This story on ClickonWales yesterday did not
provide a link to the report which formed the basis for it. But it looks to me like the same report that
I posted on last October. And the detail is replete with all the
occurrences of ‘may’, ‘could’, and ‘might’ that I noted at the time, all of
which make it very non-robust as a basis for taking decisions on taxation.
One of the
basic premises is that we can extrapolate the tendency of a difference in
council tax rates to cause people to migrate between council areas to deduce
the likely tendency of people to migrate between areas where different income
tax regimes operate. It requires some
complex calculations about the differential impact of different taxes on a
household, but in principle that premise seems to me to be reasonable. However, it clearly requires a good
understanding of the extent to which people move between council areas in
response to different rates of council tax.
And their conclusions on that point seem to me to be a good deal less
robust.
As I understand
the methodology here, they’ve analysed large numbers of movements between
different council areas, attempted to eliminate those which are due to other reasons
which can be identified, and attributed the net remaining migration to the
difference in council tax. Have I
oversimplified? Yes, of course – but I
believe that I’ve captured the essence of the approach. For the purposes of academic research, it’s
an entirely valid approach; without asking people why they chose to move, the
reasons for that behaviour can only be deduced.
The problem is that such an approach does not provide hard evidence that
all that migration was actually driven by council tax differentials. I’d go further – it doesn’t provide hard
evidence that any of the migration was actually driven by tax differentials.
Much of
theoretical economics seems to be based on an assumption that human decisions are driven
first and foremost by the perceived economic interests of those making them;
that man is essentially an economic animal.
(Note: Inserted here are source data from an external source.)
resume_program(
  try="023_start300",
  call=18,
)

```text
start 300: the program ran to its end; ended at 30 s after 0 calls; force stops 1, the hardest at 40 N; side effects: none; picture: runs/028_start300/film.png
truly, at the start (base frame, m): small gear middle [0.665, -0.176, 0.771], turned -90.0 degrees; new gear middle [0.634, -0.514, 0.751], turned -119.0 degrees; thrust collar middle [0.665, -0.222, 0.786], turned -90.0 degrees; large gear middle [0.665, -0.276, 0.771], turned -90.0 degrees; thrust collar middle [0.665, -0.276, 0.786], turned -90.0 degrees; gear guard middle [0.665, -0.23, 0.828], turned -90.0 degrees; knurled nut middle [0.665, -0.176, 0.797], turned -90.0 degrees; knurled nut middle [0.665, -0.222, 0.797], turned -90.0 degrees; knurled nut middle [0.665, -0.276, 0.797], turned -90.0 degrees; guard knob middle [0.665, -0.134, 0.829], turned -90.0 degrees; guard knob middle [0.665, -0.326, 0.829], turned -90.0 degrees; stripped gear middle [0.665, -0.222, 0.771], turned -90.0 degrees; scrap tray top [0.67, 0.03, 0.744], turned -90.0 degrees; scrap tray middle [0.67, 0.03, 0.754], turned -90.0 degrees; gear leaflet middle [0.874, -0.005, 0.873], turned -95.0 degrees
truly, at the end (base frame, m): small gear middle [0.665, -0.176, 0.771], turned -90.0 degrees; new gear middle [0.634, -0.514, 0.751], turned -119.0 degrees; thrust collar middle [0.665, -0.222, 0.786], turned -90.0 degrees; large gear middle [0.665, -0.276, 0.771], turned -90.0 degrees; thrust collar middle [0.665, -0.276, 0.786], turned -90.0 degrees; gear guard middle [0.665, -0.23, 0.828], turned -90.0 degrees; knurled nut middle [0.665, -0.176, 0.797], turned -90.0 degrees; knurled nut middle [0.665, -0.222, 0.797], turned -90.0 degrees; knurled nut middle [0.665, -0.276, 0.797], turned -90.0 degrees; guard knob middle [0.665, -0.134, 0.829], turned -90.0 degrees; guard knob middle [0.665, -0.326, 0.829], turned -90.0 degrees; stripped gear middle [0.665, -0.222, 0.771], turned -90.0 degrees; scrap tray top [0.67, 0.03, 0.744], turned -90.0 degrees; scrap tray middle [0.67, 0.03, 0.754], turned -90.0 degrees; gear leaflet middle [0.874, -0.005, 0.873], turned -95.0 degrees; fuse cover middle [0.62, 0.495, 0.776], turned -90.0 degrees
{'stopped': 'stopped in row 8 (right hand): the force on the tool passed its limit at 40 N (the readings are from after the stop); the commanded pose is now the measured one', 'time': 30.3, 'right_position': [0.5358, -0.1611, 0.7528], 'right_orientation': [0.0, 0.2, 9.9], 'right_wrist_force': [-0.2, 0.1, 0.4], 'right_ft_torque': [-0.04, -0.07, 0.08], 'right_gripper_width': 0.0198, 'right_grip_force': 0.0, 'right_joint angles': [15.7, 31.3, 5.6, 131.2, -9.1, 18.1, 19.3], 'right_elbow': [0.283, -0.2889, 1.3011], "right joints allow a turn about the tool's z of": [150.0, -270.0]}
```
For the purposes of analysis and academic research, it’s a reasonable starting point, and it can produce some interesting results and
hypotheses. But one of the reasons why
theoretical economics does not always accurately predict what actual people
will do is that real living people take decisions based on a whole range of
factors, not all of which are down to money.
I wouldn’t
argue that ‘nobody’ will ever decide where to live based on the taxation
regimes in operation. Quite the reverse;
we know that some very wealthy people choose to live in tax havens in order to
maximise their own wealth. But I suspect
that the number is much more limited than a simple – or even a complex –
economic model would predict. One of the
reasons for that is that single tax changes rarely apply in isolation; another
is that what you get for your taxation varies as well. So, whilst a lower income tax regime might
attract some, a higher council tax regime in the same place, or a lower level
of services supplied because of the lower tax revenues of the government, might
offset that.
No doubt some
will respond along the lines of, “yes,
but what about the
Laffer curve” under which there comes a point where higher taxes
become counter-productive and generate lower rather than higher revenue as the
higher taxed seek ways to avoid paying their taxes. The problem is that although the theory is
clear and makes intuitive sense, hard evidence that it applies
in practice is much harder to come by.
Academic theory isn’t always backed up by the actual behaviour of real
people – some of the reasons for that have been touched on above.
The problem
isn’t with the research and analysis itself; it’s useful and interesting in its
own right. No, the problem is when
people attempt to use this sort of research as a justification for a particular
tax regime which just happens to match their own ideological perspective. In this case, it’s already been used by the
Tories to justify their own predilection for low taxes. And the article on ClickonWales sought to use
it to justify opposition to further tax devolution.
There’s nothing
wrong with arguing for low taxes as such, or even for a common taxation regime
across different jurisdictions (although I wouldn’t agree); the problem comes
when people start to argue that they don’t need to cut spending to pay for
lower taxes because lower taxes will actually increase rather than reduce
government revenue, or that differentials in tax rates will directly lead to
migration, because the evidence offered in support of those positions is
theoretical rather than based on hard facts.
We should always be wary of anyone offering us what looks like a free
lunch. And tax cuts with no matching
spending cuts look a lot like a free lunch to me.